Она откинула крышку сундука, запустила туда руки, выбросила ворох тряпья и высушенных трав. С самого дна вынула обвязанную тряпкой оловянную кружку. Трясла ее долго и злобно, словно нужно было убить сидящее в ней смертоносное насекомое. Спеша назад, опрокинула принесенный эстонцем кувшин, по полу ручейками растеклась красная лужа. Сорвала с кружки тряпку, упала на колени, руками поднесла посудину ко рту Майи.
— Пей, доченька… Никому ты не достанешься!

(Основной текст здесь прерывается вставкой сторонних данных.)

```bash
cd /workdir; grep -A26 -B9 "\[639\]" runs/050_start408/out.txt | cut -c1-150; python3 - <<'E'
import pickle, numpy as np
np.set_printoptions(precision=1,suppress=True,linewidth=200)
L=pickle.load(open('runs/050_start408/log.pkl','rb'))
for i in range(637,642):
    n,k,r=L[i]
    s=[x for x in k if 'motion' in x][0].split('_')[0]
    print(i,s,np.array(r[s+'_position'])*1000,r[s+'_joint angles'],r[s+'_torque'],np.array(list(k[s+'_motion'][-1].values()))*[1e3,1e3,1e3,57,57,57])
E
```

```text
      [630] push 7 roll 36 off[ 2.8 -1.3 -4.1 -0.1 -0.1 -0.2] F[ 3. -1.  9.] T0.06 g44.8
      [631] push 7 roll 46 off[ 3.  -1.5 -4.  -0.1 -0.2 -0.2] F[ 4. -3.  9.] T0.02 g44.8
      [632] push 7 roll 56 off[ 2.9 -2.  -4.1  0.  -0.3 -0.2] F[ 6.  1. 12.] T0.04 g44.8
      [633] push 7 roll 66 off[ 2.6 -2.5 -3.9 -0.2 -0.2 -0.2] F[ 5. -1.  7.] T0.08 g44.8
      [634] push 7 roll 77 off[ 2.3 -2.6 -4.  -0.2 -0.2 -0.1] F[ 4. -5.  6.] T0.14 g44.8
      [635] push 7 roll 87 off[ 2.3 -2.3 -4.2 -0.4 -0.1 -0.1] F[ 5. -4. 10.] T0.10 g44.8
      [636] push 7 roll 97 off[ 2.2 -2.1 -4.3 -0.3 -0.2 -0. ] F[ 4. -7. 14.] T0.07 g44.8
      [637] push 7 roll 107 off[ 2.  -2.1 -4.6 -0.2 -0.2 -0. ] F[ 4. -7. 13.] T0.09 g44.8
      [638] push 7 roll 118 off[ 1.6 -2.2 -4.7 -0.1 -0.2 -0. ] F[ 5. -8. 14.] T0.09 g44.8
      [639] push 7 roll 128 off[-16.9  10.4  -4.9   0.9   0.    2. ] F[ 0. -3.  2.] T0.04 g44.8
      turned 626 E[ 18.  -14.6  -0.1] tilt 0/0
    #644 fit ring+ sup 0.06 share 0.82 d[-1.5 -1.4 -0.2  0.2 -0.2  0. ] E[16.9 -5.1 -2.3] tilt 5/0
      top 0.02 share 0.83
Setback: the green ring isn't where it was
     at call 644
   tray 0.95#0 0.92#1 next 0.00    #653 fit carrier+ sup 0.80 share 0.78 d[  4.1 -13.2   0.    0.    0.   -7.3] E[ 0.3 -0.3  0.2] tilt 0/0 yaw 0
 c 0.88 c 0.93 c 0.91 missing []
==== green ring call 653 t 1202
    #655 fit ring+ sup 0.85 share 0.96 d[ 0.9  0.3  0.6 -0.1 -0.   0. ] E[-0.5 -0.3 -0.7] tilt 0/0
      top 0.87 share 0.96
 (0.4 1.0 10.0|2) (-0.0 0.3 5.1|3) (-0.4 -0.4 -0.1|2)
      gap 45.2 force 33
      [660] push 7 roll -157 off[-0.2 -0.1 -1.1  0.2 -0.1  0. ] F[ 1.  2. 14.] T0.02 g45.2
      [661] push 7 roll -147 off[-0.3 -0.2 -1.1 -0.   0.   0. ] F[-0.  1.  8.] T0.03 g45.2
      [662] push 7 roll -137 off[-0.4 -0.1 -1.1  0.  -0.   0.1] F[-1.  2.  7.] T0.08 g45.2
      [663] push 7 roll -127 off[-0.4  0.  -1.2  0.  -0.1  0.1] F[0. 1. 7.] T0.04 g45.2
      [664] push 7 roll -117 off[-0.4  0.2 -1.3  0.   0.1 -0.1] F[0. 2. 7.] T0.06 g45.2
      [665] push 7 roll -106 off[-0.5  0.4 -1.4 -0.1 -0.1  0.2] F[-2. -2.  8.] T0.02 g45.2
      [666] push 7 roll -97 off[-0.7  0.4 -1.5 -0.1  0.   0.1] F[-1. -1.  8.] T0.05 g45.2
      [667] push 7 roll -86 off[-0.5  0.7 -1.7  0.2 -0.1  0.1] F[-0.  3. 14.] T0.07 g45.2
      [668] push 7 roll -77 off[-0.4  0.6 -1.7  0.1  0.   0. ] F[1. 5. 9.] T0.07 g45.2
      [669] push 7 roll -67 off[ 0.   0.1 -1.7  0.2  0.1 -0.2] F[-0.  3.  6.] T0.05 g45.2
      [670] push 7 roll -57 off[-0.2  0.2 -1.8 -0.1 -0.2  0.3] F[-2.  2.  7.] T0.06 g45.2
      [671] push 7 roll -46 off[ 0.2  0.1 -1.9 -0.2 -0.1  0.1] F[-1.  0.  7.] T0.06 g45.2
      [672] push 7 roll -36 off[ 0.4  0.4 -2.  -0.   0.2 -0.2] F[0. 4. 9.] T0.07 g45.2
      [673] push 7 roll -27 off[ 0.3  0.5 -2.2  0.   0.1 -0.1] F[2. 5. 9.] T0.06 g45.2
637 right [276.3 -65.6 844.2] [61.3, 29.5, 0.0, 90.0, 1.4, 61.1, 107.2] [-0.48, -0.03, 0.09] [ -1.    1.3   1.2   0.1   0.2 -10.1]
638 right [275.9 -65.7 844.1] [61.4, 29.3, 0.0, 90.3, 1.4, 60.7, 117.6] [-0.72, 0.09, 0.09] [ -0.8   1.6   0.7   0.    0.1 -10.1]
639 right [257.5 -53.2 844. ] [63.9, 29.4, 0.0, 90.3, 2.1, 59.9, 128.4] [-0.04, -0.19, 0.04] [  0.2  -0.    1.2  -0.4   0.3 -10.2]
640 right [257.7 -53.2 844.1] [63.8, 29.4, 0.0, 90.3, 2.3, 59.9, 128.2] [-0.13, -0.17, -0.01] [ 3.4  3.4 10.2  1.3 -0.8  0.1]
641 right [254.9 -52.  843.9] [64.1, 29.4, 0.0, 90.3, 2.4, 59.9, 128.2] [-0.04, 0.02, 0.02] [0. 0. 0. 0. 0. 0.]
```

Поверх кружки глядели измученные, блуждающие глаза. А рот уже припал к ней, Майя пила все более жадными глотками, словно с каждым глотком жажда росла. Противный сладкий запах наполнил подвал, приглушив все остальное. Постепенно глаза у Майи смежились, голова начала закидываться, губы — хватать воздух. Лавиза поставила посудину на пол, осторожно уложила Майю, накрыла, стянула разорванную на груди рубашку. Тихонько-тихонько, словно боясь потревожить уснувшую, села на край сенника, сложила молитвенно руки и застыла в ожидании.
Лицо Майи зарделось темно-красным, но потом начало угасать. Угасало медленно, долго-долго, как уголь, который постепенно превращается в пепел. Вместе с этим угасаньем успокоилось и бурное дыхание, лиф уже вздымался еле заметно.
Но пепельная серость осталась ненадолго. Вновь начала проступать белая шея, медленно, долго-долго, точно выплывая из багрового половодья. Смуглые загорелые щеки снова покрылись бархатистой свежестью, как и прежде, веки спокойно лежали под темными дугами бровей. Рот, как во сне, был чуть приоткрыт, в ямочке подбородка покоилась небольшая мутно-зеленая капля.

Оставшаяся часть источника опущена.